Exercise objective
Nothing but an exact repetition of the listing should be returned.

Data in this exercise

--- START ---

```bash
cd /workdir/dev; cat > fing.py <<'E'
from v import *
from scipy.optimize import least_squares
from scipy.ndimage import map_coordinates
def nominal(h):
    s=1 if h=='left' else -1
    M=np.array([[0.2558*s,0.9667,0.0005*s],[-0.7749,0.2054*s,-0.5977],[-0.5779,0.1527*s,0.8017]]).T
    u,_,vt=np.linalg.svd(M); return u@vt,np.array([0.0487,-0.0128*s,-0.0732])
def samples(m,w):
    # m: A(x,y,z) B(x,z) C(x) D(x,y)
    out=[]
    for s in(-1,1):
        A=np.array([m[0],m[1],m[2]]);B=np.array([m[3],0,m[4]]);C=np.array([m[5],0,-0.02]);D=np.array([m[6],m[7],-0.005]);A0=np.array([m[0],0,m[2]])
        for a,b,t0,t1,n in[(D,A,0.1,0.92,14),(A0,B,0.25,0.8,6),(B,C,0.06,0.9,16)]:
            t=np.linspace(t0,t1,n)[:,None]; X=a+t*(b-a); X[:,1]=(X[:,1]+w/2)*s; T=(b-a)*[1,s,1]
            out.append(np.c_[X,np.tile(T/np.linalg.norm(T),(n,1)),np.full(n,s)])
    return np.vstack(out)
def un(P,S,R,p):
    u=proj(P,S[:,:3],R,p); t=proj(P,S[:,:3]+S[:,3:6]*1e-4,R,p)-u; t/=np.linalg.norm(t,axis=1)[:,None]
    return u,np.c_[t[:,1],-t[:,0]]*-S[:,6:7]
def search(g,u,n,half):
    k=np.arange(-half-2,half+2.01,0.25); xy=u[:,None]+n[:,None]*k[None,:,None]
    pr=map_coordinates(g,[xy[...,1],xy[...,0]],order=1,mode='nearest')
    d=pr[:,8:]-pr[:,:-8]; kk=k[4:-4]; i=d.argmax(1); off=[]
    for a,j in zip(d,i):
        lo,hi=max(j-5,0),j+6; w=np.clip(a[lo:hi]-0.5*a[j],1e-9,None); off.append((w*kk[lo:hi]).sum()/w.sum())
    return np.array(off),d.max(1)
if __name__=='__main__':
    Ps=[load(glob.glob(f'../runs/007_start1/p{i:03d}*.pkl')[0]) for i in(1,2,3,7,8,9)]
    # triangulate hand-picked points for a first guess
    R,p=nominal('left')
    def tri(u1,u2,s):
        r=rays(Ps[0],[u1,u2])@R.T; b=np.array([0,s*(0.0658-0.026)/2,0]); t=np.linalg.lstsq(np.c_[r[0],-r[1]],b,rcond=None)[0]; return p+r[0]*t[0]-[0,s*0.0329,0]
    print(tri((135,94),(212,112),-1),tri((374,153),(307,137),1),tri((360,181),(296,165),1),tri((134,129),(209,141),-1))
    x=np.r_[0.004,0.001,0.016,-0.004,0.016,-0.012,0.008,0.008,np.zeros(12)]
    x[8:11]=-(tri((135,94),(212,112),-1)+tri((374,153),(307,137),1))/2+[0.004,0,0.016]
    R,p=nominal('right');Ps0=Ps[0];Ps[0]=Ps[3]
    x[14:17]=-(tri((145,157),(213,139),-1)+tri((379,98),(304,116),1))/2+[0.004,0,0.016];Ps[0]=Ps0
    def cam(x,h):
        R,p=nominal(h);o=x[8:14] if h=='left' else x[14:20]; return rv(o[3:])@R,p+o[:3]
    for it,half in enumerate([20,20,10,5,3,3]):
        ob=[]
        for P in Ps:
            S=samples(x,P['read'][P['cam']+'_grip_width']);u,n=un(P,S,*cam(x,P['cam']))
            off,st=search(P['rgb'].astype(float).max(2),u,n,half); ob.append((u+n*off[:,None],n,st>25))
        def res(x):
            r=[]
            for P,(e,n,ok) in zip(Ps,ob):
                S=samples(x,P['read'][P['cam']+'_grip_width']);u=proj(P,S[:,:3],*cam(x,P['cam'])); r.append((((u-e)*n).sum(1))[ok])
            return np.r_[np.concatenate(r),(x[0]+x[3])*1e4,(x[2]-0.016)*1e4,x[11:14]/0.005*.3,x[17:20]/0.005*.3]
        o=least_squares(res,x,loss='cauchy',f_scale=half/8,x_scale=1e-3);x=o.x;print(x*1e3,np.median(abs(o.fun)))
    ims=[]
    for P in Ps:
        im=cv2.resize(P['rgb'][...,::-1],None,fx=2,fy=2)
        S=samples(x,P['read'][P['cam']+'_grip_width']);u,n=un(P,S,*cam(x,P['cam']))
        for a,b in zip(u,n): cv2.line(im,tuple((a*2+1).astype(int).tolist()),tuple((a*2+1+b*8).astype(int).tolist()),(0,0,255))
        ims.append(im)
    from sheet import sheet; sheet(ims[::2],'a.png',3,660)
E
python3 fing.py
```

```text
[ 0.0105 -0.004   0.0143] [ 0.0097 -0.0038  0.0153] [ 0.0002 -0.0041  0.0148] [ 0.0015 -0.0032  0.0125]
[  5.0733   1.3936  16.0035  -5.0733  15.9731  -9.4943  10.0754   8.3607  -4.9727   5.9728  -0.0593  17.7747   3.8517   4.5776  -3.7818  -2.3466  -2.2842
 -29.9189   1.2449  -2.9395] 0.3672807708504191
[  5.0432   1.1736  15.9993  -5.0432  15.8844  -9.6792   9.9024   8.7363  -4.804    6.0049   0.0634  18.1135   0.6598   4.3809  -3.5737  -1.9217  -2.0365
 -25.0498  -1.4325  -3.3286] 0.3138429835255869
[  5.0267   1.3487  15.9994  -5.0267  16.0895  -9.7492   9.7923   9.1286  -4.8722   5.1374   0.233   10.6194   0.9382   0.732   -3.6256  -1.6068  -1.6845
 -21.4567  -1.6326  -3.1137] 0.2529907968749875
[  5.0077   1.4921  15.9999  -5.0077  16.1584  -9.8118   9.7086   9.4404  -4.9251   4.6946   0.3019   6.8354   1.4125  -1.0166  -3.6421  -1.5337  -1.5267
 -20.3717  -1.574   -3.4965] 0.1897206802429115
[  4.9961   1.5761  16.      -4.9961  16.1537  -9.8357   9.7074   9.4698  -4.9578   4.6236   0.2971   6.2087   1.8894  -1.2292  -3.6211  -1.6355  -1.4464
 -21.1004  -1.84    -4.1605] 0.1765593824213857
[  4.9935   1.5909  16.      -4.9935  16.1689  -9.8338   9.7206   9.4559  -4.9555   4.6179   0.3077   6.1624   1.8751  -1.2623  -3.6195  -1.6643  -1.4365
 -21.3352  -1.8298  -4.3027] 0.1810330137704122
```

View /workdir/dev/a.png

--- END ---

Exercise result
```bash
cd /workdir/dev; cat > fing.py <<'E'
from v import *
from scipy.optimize import least_squares
from scipy.ndimage import map_coordinates
def nominal(h):
    s=1 if h=='left' else -1
    M=np.array([[0.2558*s,0.9667,0.0005*s],[-0.7749,0.2054*s,-0.5977],[-0.5779,0.1527*s,0.8017]]).T
    u,_,vt=np.linalg.svd(M); return u@vt,np.array([0.0487,-0.0128*s,-0.0732])
def samples(m,w):
    # m: A(x,y,z) B(x,z) C(x) D(x,y)
    out=[]
    for s in(-1,1):
        A=np.array([m[0],m[1],m[2]]);B=np.array([m[3],0,m[4]]);C=np.array([m[5],0,-0.02]);D=np.array([m[6],m[7],-0.005]);A0=np.array([m[0],0,m[2]])
        for a,b,t0,t1,n in[(D,A,0.1,0.92,14),(A0,B,0.25,0.8,6),(B,C,0.06,0.9,16)]:
            t=np.linspace(t0,t1,n)[:,None]; X=a+t*(b-a); X[:,1]=(X[:,1]+w/2)*s; T=(b-a)*[1,s,1]
            out.append(np.c_[X,np.tile(T/np.linalg.norm(T),(n,1)),np.full(n,s)])
    return np.vstack(out)
def un(P,S,R,p):
    u=proj(P,S[:,:3],R,p); t=proj(P,S[:,:3]+S[:,3:6]*1e-4,R,p)-u; t/=np.linalg.norm(t,axis=1)[:,None]
    return u,np.c_[t[:,1],-t[:,0]]*-S[:,6:7]
def search(g,u,n,half):
    k=np.arange(-half-2,half+2.01,0.25); xy=u[:,None]+n[:,None]*k[None,:,None]
    pr=map_coordinates(g,[xy[...,1],xy[...,0]],order=1,mode='nearest')
    d=pr[:,8:]-pr[:,:-8]; kk=k[4:-4]; i=d.argmax(1); off=[]
    for a,j in zip(d,i):
        lo,hi=max(j-5,0),j+6; w=np.clip(a[lo:hi]-0.5*a[j],1e-9,None); off.append((w*kk[lo:hi]).sum()/w.sum())
    return np.array(off),d.max(1)
if __name__=='__main__':
    Ps=[load(glob.glob(f'../runs/007_start1/p{i:03d}*.pkl')[0]) for i in(1,2,3,7,8,9)]
    # triangulate hand-picked points for a first guess
    R,p=nominal('left')
    def tri(u1,u2,s):
        r=rays(Ps[0],[u1,u2])@R.T; b=np.array([0,s*(0.0658-0.026)/2,0]); t=np.linalg.lstsq(np.c_[r[0],-r[1]],b,rcond=None)[0]; return p+r[0]*t[0]-[0,s*0.0329,0]
    print(tri((135,94),(212,112),-1),tri((374,153),(307,137),1),tri((360,181),(296,165),1),tri((134,129),(209,141),-1))
    x=np.r_[0.004,0.001,0.016,-0.004,0.016,-0.012,0.008,0.008,np.zeros(12)]
    x[8:11]=-(tri((135,94),(212,112),-1)+tri((374,153),(307,137),1))/2+[0.004,0,0.016]
    R,p=nominal('right');Ps0=Ps[0];Ps[0]=Ps[3]
    x[14:17]=-(tri((145,157),(213,139),-1)+tri((379,98),(304,116),1))/2+[0.004,0,0.016];Ps[0]=Ps0
    def cam(x,h):
        R,p=nominal(h);o=x[8:14] if h=='left' else x[14:20]; return rv(o[3:])@R,p+o[:3]
    for it,half in enumerate([20,20,10,5,3,3]):
        ob=[]
        for P in Ps:
            S=samples(x,P['read'][P['cam']+'_grip_width']);u,n=un(P,S,*cam(x,P['cam']))
            off,st=search(P['rgb'].astype(float).max(2),u,n,half); ob.append((u+n*off[:,None],n,st>25))
        def res(x):
            r=[]
            for P,(e,n,ok) in zip(Ps,ob):
                S=samples(x,P['read'][P['cam']+'_grip_width']);u=proj(P,S[:,:3],*cam(x,P['cam'])); r.append((((u-e)*n).sum(1))[ok])
            return np.r_[np.concatenate(r),(x[0]+x[3])*1e4,(x[2]-0.016)*1e4,x[11:14]/0.005*.3,x[17:20]/0.005*.3]
        o=least_squares(res,x,loss='cauchy',f_scale=half/8,x_scale=1e-3);x=o.x;print(x*1e3,np.median(abs(o.fun)))
    ims=[]
    for P in Ps:
        im=cv2.resize(P['rgb'][...,::-1],None,fx=2,fy=2)
        S=samples(x,P['read'][P['cam']+'_grip_width']);u,n=un(P,S,*cam(x,P['cam']))
        for a,b in zip(u,n): cv2.line(im,tuple((a*2+1).astype(int).tolist()),tuple((a*2+1+b*8).astype(int).tolist()),(0,0,255))
        ims.append(im)
    from sheet import sheet; sheet(ims[::2],'a.png',3,660)
E
python3 fing.py
```

```text
[ 0.0105 -0.004   0.0143] [ 0.0097 -0.0038  0.0153] [ 0.0002 -0.0041  0.0148] [ 0.0015 -0.0032  0.0125]
[  5.0733   1.3936  16.0035  -5.0733  15.9731  -9.4943  10.0754   8.3607  -4.9727   5.9728  -0.0593  17.7747   3.8517   4.5776  -3.7818  -2.3466  -2.2842
 -29.9189   1.2449  -2.9395] 0.3672807708504191
[  5.0432   1.1736  15.9993  -5.0432  15.8844  -9.6792   9.9024   8.7363  -4.804    6.0049   0.0634  18.1135   0.6598   4.3809  -3.5737  -1.9217  -2.0365
 -25.0498  -1.4325  -3.3286] 0.3138429835255869
[  5.0267   1.3487  15.9994  -5.0267  16.0895  -9.7492   9.7923   9.1286  -4.8722   5.1374   0.233   10.6194   0.9382   0.732   -3.6256  -1.6068  -1.6845
 -21.4567  -1.6326  -3.1137] 0.2529907968749875
[  5.0077   1.4921  15.9999  -5.0077  16.1584  -9.8118   9.7086   9.4404  -4.9251   4.6946   0.3019   6.8354   1.4125  -1.0166  -3.6421  -1.5337  -1.5267
 -20.3717  -1.574   -3.4965] 0.1897206802429115
[  4.9961   1.5761  16.      -4.9961  16.1537  -9.8357   9.7074   9.4698  -4.9578   4.6236   0.2971   6.2087   1.8894  -1.2292  -3.6211  -1.6355  -1.4464
 -21.1004  -1.84    -4.1605] 0.1765593824213857
[  4.9935   1.5909  16.      -4.9935  16.1689  -9.8338   9.7206   9.4559  -4.9555   4.6179   0.3077   6.1624   1.8751  -1.2623  -3.6195  -1.6643  -1.4365
 -21.3352  -1.8298  -4.3027] 0.1810330137704122
```

View /workdir/dev/a.png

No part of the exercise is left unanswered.